Within weeks of Britain declaring war on Germany, the two nations' forces clashed outside Mons, leading to some 1,600 British casualties and 2,000 German.

The land at St Symphorien was gifted to the German army by a Belgian landowner, with the proviso that both sides were treated with equal respect.

The three royals and Mr Cameron all signed a guestbook as they entered the woodland cemetery, pausing at the commemoration stone.

In an address, Mr Cameron said: "Every war is cruel. But this war was unlike any other.The unspeakable carnage, the unbearable loss, the almost unbelievable bravery.

"One hundred years on, it is right that we meet here – and around the world – to remember."

He said: "Its legacy still affects us today – good and bad.

"We remember the reasons behind this conflict. Too often it has been dismissed as a pointless war, fought by people who didn't know why they were fighting.

"But that is wrong.These men signed up to prevent the domination of a continent, to preserve the principles of freedom and sovereignty that we cherish today."

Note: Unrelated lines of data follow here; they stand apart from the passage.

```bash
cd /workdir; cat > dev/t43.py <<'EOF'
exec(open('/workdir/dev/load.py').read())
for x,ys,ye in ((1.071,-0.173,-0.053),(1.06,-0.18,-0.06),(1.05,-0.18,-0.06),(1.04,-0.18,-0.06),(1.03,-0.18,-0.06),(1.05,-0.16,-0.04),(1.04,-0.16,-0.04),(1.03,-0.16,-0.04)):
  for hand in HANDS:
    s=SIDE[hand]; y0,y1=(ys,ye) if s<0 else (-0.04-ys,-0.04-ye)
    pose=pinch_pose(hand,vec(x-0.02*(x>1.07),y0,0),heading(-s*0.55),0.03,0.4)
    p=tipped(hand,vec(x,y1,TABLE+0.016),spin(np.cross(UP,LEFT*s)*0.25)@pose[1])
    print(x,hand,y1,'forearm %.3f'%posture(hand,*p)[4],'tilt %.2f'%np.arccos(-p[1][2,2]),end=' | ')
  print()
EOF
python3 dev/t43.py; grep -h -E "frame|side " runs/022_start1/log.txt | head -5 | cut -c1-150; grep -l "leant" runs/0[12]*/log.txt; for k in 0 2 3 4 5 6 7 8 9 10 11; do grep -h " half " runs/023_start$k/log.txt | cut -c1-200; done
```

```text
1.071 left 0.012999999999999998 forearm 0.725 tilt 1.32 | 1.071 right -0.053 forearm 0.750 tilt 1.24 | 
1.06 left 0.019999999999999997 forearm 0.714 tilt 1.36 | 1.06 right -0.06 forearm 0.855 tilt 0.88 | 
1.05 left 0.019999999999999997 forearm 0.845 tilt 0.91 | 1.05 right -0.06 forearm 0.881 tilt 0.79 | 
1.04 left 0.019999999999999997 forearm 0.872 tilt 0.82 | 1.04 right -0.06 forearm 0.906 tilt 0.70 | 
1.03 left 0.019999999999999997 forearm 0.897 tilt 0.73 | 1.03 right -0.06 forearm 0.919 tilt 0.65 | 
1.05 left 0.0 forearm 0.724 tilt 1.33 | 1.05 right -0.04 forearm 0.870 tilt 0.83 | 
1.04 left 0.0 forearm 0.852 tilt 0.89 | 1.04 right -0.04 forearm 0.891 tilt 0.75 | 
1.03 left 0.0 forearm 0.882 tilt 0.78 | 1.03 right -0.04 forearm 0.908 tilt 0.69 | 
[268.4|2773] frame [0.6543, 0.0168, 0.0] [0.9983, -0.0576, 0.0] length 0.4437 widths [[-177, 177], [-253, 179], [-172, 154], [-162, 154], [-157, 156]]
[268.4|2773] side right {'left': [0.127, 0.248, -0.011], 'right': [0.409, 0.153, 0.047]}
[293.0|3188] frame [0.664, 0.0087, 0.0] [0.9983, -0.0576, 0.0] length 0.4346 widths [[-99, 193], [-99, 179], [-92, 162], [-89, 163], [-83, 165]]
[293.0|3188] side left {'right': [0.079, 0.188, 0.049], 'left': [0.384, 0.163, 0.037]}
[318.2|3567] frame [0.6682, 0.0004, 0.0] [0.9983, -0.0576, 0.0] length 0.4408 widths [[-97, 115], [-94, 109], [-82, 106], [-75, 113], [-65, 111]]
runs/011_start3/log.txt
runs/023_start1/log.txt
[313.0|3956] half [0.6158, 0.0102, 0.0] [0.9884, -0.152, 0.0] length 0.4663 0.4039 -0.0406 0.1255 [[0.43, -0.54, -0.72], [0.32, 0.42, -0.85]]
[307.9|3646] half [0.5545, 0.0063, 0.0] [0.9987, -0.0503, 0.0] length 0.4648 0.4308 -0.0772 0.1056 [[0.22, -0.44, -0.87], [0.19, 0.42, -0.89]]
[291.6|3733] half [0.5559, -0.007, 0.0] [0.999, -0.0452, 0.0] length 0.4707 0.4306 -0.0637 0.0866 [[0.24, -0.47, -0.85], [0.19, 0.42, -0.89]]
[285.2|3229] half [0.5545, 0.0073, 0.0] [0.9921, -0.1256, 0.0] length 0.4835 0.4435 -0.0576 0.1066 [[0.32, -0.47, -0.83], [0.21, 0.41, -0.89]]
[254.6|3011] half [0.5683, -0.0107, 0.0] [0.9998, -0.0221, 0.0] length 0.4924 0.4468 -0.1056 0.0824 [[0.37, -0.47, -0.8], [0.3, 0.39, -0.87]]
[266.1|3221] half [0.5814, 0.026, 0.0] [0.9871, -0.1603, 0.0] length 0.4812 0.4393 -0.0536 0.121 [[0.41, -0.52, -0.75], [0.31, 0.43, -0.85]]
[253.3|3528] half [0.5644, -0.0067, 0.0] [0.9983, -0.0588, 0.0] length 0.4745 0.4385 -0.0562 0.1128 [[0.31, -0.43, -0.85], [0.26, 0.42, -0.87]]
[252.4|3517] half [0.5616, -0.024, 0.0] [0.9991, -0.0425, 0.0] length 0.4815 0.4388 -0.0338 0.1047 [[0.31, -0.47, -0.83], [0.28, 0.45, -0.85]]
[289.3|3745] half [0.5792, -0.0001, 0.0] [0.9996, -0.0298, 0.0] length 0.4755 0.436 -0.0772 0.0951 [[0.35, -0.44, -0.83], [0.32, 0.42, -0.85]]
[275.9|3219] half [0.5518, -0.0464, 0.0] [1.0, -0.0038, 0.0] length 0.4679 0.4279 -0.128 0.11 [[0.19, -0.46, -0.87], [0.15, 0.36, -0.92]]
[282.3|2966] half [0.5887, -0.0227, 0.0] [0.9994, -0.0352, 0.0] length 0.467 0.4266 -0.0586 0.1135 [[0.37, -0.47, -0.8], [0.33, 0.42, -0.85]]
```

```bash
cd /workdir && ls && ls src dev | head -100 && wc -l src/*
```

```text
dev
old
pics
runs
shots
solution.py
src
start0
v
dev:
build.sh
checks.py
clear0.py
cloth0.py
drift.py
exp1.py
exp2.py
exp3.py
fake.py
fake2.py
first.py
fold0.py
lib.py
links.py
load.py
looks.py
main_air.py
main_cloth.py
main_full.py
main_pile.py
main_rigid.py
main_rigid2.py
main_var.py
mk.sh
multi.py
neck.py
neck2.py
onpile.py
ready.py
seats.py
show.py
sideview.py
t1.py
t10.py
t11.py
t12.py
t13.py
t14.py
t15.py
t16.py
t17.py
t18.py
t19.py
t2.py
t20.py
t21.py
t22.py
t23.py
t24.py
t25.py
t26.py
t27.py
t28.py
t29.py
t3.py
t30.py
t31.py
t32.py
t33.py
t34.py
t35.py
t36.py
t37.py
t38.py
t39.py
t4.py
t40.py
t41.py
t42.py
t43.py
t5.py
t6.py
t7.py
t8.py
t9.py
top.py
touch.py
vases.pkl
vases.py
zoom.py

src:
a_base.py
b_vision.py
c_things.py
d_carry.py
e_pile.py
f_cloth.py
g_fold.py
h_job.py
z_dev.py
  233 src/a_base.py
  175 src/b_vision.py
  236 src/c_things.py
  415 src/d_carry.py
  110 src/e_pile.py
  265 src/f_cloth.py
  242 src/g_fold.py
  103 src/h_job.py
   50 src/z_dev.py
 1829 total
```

As he visited the Dud Corner Cemetery and Loos Memorial in northern France, where his great-great-uncle Captain Francis Mount is remembered with an inscription, Mr Cameron said earlier that it brought home the scale of the tragedy. "You see panel after panel, almost half the people he served with didn't come home. It does help to make a personal connection with this massive sacrifice that took place and I think it is a good way to try and understand what happened and the reasons why."

Before the ceremony, William, Kate, Harry and Mr Cameron attended a reception for guests and met relatives of those buried at the cemetery.

Before the service Kate laid a bouquet at the commemoration stone in memory of those who lost their lives.

The service was attended by some 500 guests including relatives of those buried in the cemetery, the King and Queen of Belgium, German President Joachim Gauck, Irish President Michael D Higgins and the Archbishop of Canterbury.

The manicured woodland cemetery, which is maintained by the Commonwealth War Graves Commission, was lit in the dusk by some spotlights as the daylight faded.

Narrated by historian Dan Snow, the service included readings, music and poetry and aimed to acknowledge the British, Irish, Commonwealth and German war dead.